000 Xxxx Xxxx Xxxxxx
Xxxxxxx, XX 00000-0000
Ladies and Gentlemen:
Reference is made to the Employment Agreement dated as of December 31,
1996, between True North Communications Inc. (the "Company") and the
undersigned, which together with the letter dated June 19, 1997, from Xxxx
Xxxxxxxx to Xxxx Xxxxx Xxxx (a copy of which is attached) constitutes the
Employment Agreement.
As a member of the Board of Directors, I am familiar with the proposed
Agreement and Plan of Merger among the Company, one of its subsidiaries and
Bozell, Jacobs, Xxxxxx & Xxxxxxxx, Inc. ("BJK&E") to be entered into as of the
date hereof (the "Merger Agreement"). For purposes of this letter, the
"Contemplated Changes" mean (i) the Merger expressly described in the Merger
Agreement and (ii) the board governance, management arrangements and corporate
structure expressly described in the Merger Agreement; provided, however, that
the plan of succession referred to in Section 5.16 of the Merger Agreement shall
not be included in the definition of Contemplated Changes. This will confirm
that, for so long as each of the individuals identified in Section 5.16 hold the
positions referred to therein, I waive my right to assert that the Contemplated
Changes would allow me to effect a Qualifying Termination by reason of an event
described in Section 4(a)(iv)(1)(ii) or (v) of the Employment Agreement or would
allow me to effect a Qualifying Termination for purposes of Section 5(d) of the
Employment Agreement or the Company's Asset Protection Plan. I expressly reserve
all rights to assert that termination following any events which may occur
subsequent to Effective Time (as described in the Merger Agreement) (including
the implementation of such plan of succession) may allow me to effect a
Qualifying Termination under the provisions referenced above, or any other
applicable provision of the Employment Agreement. It is also agreed that, for
purposes of Section 5(d) of the Employment Agreement, the Merger constitutes a
Change in Control and that the Contemplated Changes constitute events described
in Section 4(a)(iv)(1)(v) of the Employment Agreement and if I terminate my
employment after any of the individuals identified in Section 5.16 of the Merger
Agreement no longer hold the positions referred to therein, such termination
will be due to the occurrence without my consent of events described in Section
4(a)(iv)(1)(v) of the Employment Agreement.

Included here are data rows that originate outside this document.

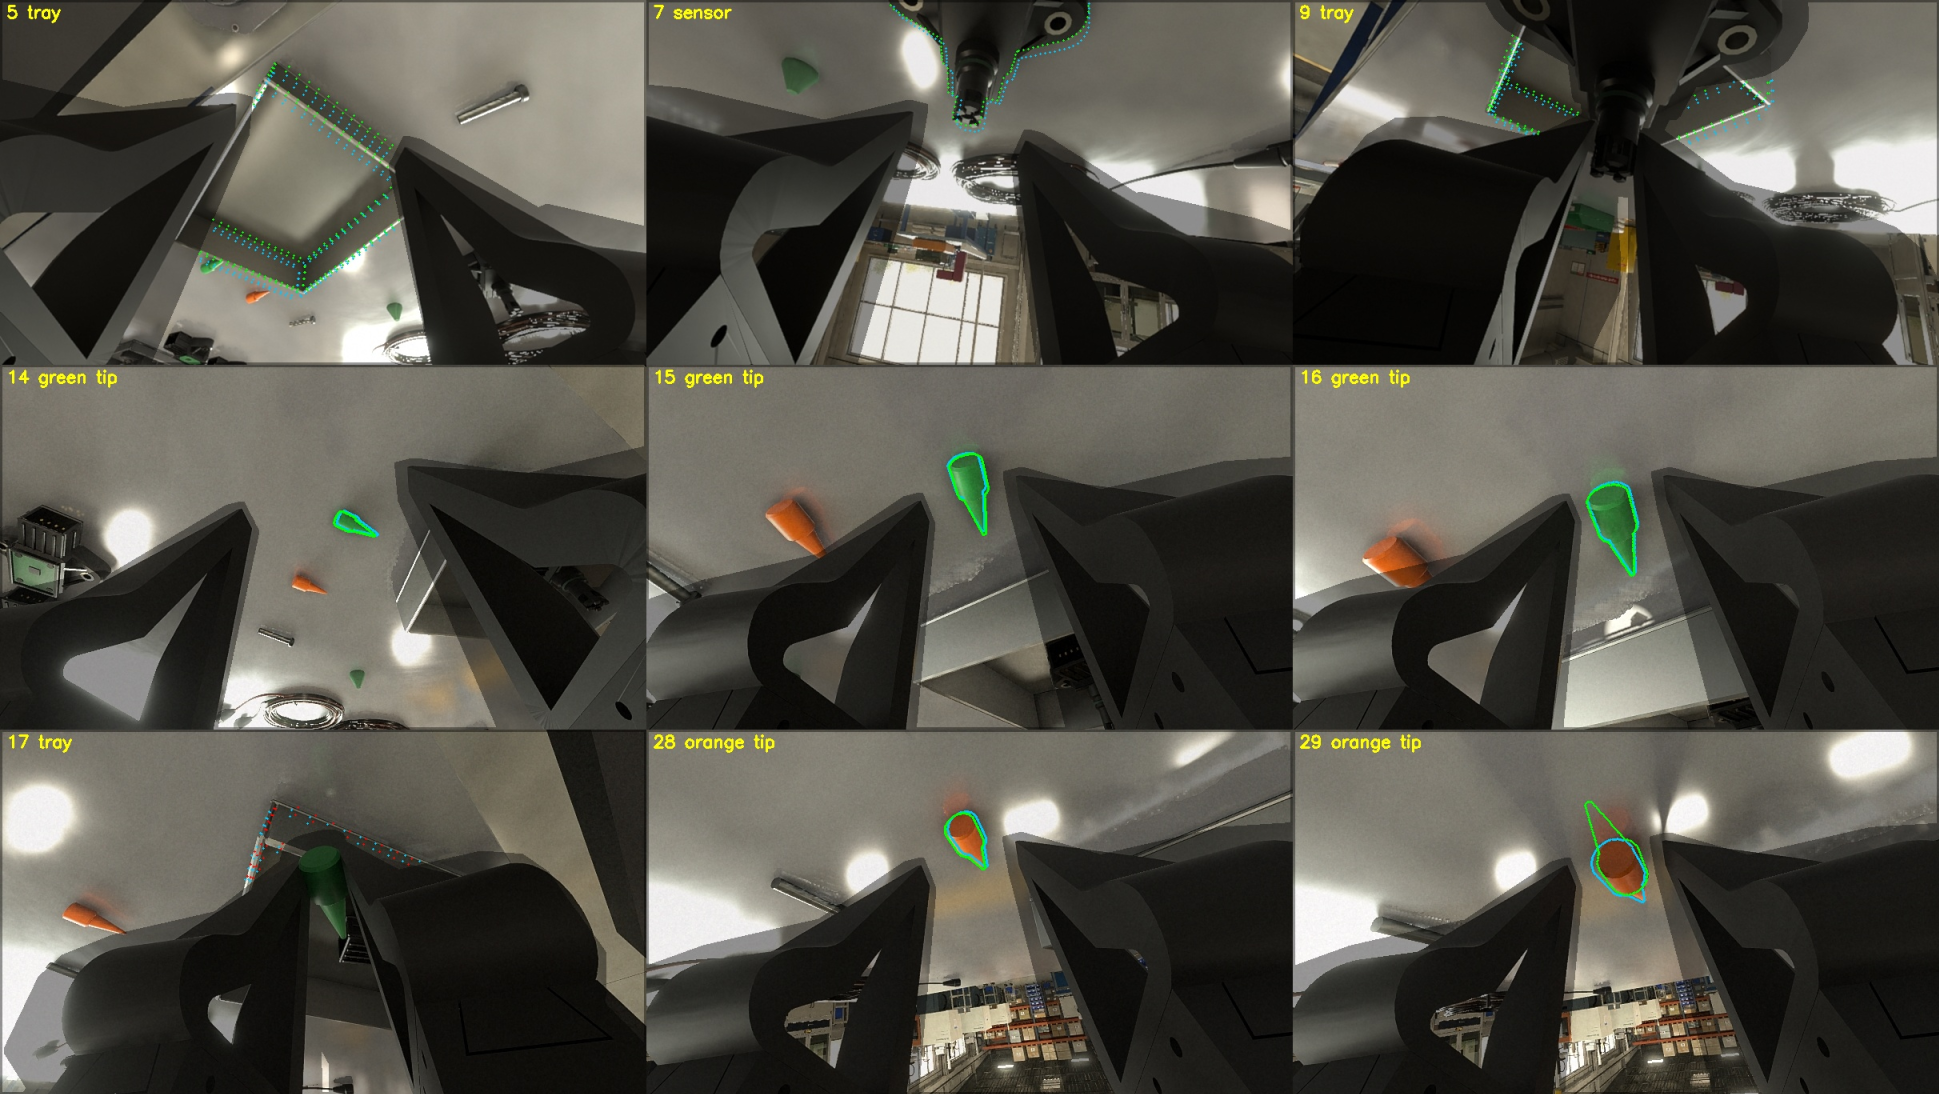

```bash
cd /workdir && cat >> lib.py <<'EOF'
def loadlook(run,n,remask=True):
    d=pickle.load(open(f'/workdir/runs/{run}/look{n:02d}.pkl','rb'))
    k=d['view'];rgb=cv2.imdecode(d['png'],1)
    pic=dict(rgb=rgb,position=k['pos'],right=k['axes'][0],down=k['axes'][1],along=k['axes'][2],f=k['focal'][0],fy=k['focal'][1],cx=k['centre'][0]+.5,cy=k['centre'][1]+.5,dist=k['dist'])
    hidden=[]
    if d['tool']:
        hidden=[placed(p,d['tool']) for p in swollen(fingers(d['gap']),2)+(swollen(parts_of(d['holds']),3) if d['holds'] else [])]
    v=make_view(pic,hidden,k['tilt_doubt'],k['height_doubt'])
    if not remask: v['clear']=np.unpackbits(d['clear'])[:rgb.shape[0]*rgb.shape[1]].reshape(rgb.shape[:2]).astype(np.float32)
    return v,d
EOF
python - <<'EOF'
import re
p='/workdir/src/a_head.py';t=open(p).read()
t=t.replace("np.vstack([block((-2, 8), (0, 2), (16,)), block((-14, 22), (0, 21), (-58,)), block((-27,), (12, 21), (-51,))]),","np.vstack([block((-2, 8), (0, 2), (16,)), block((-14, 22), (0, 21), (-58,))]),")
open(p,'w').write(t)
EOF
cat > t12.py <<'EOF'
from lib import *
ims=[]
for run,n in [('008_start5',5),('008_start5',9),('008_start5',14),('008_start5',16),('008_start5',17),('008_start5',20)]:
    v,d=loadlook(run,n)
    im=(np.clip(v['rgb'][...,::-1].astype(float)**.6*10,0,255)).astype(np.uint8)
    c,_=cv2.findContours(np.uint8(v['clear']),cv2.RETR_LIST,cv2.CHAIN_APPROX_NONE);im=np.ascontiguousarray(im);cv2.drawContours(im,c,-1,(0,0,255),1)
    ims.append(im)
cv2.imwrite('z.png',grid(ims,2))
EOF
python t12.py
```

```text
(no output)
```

I further consent to your sharing this with BJK&E and to making whatever
disclosure about this letter which may be compelled by your obligations under
the federal securities laws or other applicable laws and regulations.
Very truly yours,
/s/ J. Xxxxxxx Xxxx
J. Xxxxxxx Xxxx
Attachment
Agreed and Acknowledged
True North Communications Inc.
By: /s/ Xxxxxxxx X. Xxxxxxxxxx
-------------------------------------
Xxxxxxxx X. Xxxxxxxxxx
Executive Vice President
and General Counsel
[LOGO]
TRUE NORTH COMMUNICATIONS INC,
000 XXXX XXXX XXXXXX, XXXXXXX, XXXXXXXX 00000-0000, XXX PHONE 000 000 0000
FAX 000 000 0000
XXXX X. XXXXXXXX
VICE PRESIDENT
CORPORATE HUMAN RESOURCES
June 19, 1997
VIA FEDERAL EXPRESS
-------------------
Xx. Xxxx Xxxxx Xxxx
Xxxxxxxx & Xxxxxx
000 Xxxxx Xxxxxx
Xxx Xxxx, Xxx Xxxx 00000-0000
Dear Xxxx:
Attached for your files is a copy of the executed Employment Agreement for
Xxxxxxx Xxxx. I have provided Brendan with his own original and a second signed
original is on file in Chicago.
Per your letter of May 5, this letter confirms our mutual understanding of the
following two points:
1. At the end of the term of the Agreement, Brendan will be entitled to
the benefits payable under the Directors Part-Time Employment
Agreement, with all age and service requirements deemed to be satisfied
and with the benefit calculated at 45% of final average annual
compensation, assuming 30 years of credited service.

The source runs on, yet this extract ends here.